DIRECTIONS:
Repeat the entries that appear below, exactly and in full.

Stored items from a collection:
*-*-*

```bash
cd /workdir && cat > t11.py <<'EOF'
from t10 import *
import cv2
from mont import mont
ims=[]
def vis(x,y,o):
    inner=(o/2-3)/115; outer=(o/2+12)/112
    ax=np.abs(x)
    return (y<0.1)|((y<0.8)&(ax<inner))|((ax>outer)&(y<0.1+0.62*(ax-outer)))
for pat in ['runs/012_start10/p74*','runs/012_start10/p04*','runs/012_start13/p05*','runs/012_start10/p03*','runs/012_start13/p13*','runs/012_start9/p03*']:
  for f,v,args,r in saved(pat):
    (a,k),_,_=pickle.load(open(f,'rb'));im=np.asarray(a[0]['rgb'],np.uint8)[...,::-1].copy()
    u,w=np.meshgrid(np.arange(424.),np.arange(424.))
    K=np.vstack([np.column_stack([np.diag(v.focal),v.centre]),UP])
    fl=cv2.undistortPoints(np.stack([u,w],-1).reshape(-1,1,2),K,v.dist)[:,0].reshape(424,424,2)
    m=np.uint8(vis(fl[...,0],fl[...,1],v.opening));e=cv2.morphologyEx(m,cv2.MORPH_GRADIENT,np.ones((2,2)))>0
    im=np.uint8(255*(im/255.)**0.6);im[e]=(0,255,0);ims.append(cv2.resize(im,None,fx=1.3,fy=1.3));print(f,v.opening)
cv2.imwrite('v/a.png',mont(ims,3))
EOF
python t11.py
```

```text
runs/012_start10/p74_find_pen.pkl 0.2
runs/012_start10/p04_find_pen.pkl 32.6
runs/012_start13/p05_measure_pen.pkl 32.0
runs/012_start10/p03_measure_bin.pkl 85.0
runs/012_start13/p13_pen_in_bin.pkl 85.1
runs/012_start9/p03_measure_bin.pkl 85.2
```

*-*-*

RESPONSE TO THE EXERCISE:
```bash
cd /workdir && cat > t11.py <<'EOF'
from t10 import *
import cv2
from mont import mont
ims=[]
def vis(x,y,o):
    inner=(o/2-3)/115; outer=(o/2+12)/112
    ax=np.abs(x)
    return (y<0.1)|((y<0.8)&(ax<inner))|((ax>outer)&(y<0.1+0.62*(ax-outer)))
for pat in ['runs/012_start10/p74*','runs/012_start10/p04*','runs/012_start13/p05*','runs/012_start10/p03*','runs/012_start13/p13*','runs/012_start9/p03*']:
  for f,v,args,r in saved(pat):
    (a,k),_,_=pickle.load(open(f,'rb'));im=np.asarray(a[0]['rgb'],np.uint8)[...,::-1].copy()
    u,w=np.meshgrid(np.arange(424.),np.arange(424.))
    K=np.vstack([np.column_stack([np.diag(v.focal),v.centre]),UP])
    fl=cv2.undistortPoints(np.stack([u,w],-1).reshape(-1,1,2),K,v.dist)[:,0].reshape(424,424,2)
    m=np.uint8(vis(fl[...,0],fl[...,1],v.opening));e=cv2.morphologyEx(m,cv2.MORPH_GRADIENT,np.ones((2,2)))>0
    im=np.uint8(255*(im/255.)**0.6);im[e]=(0,255,0);ims.append(cv2.resize(im,None,fx=1.3,fy=1.3));print(f,v.opening)
cv2.imwrite('v/a.png',mont(ims,3))
EOF
python t11.py
```

```text
runs/012_start10/p74_find_pen.pkl 0.2
runs/012_start10/p04_find_pen.pkl 32.6
runs/012_start13/p05_measure_pen.pkl 32.0
runs/012_start10/p03_measure_bin.pkl 85.0
runs/012_start13/p13_pen_in_bin.pkl 85.1
runs/012_start9/p03_measure_bin.pkl 85.2
```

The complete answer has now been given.